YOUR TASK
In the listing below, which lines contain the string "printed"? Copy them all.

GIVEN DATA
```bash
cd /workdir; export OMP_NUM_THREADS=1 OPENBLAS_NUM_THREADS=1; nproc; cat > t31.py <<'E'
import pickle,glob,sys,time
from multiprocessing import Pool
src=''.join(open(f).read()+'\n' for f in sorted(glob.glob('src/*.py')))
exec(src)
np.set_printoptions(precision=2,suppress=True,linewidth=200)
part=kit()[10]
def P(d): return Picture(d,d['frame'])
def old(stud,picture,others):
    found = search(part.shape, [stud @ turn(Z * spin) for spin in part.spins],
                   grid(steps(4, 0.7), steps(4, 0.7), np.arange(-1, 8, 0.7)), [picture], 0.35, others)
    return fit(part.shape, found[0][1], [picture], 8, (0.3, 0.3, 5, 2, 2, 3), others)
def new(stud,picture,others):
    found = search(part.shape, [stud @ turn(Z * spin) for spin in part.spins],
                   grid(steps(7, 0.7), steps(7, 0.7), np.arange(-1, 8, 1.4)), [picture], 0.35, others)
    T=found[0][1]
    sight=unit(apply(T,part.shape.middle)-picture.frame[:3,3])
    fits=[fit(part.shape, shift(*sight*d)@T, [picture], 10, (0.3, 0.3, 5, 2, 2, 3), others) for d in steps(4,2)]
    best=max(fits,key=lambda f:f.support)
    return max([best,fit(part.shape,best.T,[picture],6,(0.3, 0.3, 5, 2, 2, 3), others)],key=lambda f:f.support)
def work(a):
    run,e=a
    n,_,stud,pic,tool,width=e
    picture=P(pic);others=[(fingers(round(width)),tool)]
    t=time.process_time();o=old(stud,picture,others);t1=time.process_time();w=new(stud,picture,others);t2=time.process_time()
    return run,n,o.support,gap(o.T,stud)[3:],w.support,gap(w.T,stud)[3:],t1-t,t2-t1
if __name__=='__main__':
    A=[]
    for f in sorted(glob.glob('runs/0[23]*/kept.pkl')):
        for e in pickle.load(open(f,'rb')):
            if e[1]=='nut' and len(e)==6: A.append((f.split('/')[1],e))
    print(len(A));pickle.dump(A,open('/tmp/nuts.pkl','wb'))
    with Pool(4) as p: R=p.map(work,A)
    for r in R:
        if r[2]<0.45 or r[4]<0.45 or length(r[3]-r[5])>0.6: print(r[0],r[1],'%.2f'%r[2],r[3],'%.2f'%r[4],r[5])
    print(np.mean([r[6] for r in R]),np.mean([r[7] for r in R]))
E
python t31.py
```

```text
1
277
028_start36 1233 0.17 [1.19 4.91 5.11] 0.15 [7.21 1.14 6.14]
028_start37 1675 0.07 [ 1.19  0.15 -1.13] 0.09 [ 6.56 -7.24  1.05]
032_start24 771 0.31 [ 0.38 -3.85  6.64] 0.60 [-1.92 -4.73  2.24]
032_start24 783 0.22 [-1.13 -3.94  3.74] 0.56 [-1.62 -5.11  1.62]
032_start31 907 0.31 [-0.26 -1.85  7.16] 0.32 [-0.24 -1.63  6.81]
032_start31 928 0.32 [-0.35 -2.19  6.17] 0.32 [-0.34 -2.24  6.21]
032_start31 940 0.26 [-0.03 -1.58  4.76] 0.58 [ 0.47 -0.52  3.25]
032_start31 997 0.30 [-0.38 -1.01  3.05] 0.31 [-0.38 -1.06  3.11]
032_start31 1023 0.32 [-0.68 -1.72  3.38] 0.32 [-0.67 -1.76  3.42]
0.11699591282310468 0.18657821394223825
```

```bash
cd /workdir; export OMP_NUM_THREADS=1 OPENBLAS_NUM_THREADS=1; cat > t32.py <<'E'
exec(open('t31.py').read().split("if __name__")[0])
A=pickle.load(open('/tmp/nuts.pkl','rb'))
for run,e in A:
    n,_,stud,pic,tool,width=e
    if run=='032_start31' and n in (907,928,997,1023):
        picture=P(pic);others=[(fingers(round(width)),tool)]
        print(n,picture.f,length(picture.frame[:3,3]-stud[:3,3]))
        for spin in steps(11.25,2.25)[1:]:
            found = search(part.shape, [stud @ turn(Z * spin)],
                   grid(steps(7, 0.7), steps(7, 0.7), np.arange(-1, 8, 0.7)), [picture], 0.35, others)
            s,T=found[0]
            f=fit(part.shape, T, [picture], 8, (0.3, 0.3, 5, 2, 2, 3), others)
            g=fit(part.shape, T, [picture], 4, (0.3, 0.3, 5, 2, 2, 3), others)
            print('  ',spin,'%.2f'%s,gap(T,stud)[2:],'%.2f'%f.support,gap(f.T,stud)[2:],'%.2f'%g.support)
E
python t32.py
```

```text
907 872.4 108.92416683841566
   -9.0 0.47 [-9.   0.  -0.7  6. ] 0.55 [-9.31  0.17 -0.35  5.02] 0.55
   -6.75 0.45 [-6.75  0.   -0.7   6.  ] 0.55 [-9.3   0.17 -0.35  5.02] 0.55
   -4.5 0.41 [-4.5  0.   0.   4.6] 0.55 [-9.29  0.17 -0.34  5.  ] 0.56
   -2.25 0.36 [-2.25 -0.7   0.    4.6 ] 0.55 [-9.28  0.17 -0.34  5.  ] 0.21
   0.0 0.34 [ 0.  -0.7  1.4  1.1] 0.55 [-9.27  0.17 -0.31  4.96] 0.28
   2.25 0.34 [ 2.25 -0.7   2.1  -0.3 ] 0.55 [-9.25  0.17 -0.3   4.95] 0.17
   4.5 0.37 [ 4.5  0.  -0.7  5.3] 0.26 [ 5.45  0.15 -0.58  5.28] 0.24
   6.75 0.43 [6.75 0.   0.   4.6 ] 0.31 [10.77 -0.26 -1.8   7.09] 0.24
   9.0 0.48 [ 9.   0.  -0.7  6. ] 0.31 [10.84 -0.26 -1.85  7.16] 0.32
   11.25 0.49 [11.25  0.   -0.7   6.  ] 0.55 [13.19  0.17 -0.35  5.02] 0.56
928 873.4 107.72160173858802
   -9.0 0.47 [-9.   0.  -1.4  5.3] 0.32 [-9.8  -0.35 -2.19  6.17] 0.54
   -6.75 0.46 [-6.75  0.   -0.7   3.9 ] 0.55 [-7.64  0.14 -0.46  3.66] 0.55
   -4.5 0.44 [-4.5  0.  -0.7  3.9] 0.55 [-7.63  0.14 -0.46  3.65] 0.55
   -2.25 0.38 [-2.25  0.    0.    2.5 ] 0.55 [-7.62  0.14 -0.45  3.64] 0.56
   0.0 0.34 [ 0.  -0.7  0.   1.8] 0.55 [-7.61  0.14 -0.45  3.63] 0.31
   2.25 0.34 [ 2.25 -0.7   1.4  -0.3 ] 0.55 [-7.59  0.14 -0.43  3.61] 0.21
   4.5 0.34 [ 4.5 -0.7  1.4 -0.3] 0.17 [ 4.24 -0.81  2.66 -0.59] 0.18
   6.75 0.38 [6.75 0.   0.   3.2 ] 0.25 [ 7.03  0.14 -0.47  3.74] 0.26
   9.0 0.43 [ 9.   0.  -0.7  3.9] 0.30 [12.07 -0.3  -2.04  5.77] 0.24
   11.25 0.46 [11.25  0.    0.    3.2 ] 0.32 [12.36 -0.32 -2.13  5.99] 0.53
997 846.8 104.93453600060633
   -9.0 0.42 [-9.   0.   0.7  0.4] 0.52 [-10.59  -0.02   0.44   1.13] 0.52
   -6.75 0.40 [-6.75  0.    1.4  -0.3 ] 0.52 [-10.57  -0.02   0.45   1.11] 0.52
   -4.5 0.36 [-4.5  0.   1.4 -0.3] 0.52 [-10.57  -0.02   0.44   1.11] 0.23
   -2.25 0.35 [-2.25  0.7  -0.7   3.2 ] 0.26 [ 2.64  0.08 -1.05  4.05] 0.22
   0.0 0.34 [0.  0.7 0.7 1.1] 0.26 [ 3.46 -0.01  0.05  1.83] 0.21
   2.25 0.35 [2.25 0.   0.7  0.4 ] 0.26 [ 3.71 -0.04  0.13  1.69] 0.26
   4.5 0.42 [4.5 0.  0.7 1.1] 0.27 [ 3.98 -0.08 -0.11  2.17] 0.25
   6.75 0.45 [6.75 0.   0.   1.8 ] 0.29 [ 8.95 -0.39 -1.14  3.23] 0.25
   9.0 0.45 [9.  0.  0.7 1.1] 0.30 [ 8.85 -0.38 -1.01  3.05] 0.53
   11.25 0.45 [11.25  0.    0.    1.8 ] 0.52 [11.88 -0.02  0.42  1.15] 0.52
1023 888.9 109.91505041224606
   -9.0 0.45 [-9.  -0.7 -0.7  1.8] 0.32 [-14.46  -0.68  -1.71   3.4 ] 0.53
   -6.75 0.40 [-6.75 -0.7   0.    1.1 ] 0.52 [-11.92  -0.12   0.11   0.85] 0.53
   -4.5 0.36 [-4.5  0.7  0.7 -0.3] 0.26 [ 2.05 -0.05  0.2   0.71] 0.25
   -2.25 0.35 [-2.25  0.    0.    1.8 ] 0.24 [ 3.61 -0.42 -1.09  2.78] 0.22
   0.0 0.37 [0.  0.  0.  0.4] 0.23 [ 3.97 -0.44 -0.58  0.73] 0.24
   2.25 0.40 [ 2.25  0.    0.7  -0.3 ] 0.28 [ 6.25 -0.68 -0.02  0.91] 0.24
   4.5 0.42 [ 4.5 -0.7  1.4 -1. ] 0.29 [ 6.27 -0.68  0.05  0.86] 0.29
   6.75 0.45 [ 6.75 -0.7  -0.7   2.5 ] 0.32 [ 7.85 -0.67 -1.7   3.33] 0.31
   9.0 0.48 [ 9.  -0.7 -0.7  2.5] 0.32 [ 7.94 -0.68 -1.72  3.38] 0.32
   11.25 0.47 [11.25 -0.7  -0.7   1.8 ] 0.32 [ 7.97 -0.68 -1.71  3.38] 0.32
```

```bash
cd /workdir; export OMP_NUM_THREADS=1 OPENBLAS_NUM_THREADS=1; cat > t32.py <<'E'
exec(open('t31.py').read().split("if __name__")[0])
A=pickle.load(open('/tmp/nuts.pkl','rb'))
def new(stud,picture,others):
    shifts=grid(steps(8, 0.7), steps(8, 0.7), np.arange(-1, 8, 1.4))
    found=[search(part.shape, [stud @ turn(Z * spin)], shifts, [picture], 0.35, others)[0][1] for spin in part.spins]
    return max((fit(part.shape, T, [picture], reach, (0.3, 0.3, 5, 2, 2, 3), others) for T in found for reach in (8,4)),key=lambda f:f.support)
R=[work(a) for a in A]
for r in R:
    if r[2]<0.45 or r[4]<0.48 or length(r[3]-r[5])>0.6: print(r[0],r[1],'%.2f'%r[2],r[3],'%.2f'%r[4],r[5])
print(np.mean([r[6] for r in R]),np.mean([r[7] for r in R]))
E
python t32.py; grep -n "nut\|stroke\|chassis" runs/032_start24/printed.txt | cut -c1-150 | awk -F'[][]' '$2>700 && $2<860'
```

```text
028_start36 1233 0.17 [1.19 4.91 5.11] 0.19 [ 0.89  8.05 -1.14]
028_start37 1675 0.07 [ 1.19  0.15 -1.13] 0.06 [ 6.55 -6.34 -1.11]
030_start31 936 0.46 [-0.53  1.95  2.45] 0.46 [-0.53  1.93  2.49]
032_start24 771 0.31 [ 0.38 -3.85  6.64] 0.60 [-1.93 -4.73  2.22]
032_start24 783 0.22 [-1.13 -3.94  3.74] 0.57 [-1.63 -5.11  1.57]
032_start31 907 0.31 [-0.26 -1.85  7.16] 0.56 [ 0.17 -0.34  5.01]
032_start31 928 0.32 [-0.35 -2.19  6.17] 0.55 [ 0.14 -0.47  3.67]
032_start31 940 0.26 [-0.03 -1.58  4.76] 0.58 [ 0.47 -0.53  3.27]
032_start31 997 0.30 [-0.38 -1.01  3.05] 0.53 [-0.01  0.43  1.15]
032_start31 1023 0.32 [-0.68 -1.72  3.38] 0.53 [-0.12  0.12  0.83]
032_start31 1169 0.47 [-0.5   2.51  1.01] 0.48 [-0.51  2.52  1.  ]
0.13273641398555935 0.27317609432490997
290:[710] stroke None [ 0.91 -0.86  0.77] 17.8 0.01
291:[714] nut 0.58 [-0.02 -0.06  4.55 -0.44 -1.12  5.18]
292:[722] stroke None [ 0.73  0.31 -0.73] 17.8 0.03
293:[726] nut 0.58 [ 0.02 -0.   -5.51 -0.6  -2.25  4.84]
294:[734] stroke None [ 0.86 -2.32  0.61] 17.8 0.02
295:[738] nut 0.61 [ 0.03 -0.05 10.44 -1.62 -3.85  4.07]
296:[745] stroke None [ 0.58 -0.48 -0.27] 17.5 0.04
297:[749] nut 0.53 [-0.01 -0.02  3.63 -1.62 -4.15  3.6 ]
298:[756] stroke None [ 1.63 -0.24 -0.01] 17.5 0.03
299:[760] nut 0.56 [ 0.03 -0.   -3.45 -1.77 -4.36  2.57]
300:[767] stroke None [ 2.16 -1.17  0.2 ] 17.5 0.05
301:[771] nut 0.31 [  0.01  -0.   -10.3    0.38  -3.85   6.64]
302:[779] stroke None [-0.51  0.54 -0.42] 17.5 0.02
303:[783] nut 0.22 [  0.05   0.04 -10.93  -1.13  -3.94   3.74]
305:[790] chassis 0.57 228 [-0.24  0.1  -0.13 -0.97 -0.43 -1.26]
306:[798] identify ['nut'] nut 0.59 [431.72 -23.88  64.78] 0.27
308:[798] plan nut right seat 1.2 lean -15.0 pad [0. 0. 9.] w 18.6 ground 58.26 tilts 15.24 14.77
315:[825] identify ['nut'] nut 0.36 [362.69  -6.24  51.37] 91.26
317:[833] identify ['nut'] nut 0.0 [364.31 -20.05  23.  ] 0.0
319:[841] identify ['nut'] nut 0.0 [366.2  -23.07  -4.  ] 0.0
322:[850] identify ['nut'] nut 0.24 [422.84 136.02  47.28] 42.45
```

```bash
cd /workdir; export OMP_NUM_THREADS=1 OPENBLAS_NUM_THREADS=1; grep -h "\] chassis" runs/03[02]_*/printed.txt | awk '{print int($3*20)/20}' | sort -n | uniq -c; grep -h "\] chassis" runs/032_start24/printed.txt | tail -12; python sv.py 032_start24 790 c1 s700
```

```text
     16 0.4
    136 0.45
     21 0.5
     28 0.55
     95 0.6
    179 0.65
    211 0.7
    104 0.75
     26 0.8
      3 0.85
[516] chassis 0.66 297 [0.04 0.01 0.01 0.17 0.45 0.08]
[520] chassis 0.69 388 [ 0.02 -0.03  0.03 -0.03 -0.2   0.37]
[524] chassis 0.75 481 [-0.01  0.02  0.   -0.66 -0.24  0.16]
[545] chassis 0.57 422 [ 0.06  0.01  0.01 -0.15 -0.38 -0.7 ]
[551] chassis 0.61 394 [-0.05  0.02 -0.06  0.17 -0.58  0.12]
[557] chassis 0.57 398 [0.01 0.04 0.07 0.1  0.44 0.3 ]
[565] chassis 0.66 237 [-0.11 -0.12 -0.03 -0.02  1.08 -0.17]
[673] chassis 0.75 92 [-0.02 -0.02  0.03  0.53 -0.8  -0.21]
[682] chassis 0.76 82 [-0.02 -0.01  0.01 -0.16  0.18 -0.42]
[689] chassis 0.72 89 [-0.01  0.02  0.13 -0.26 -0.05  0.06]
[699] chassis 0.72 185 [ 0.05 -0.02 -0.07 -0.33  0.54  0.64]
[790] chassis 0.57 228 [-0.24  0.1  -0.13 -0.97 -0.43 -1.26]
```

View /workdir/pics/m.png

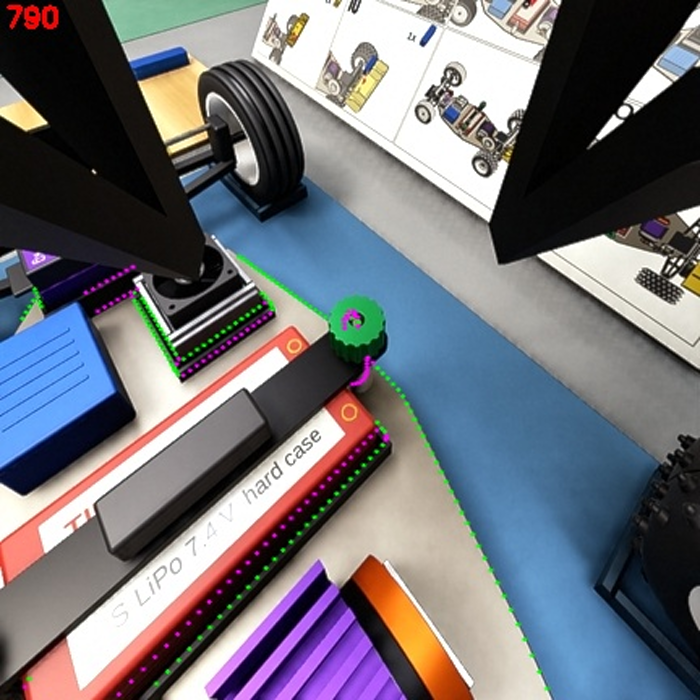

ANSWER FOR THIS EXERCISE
python t32.py; grep -n "nut\|stroke\|chassis" runs/032_start24/printed.txt | cut -c1-150 | awk -F'[][]' '$2>700 && $2<860'
cd /workdir; export OMP_NUM_THREADS=1 OPENBLAS_NUM_THREADS=1; grep -h "\] chassis" runs/03[02]_*/printed.txt | awk '{print int($3*20)/20}' | sort -n | uniq -c; grep -h "\] chassis" runs/032_start24/printed.txt | tail -12; python sv.py 032_start24 790 c1 s700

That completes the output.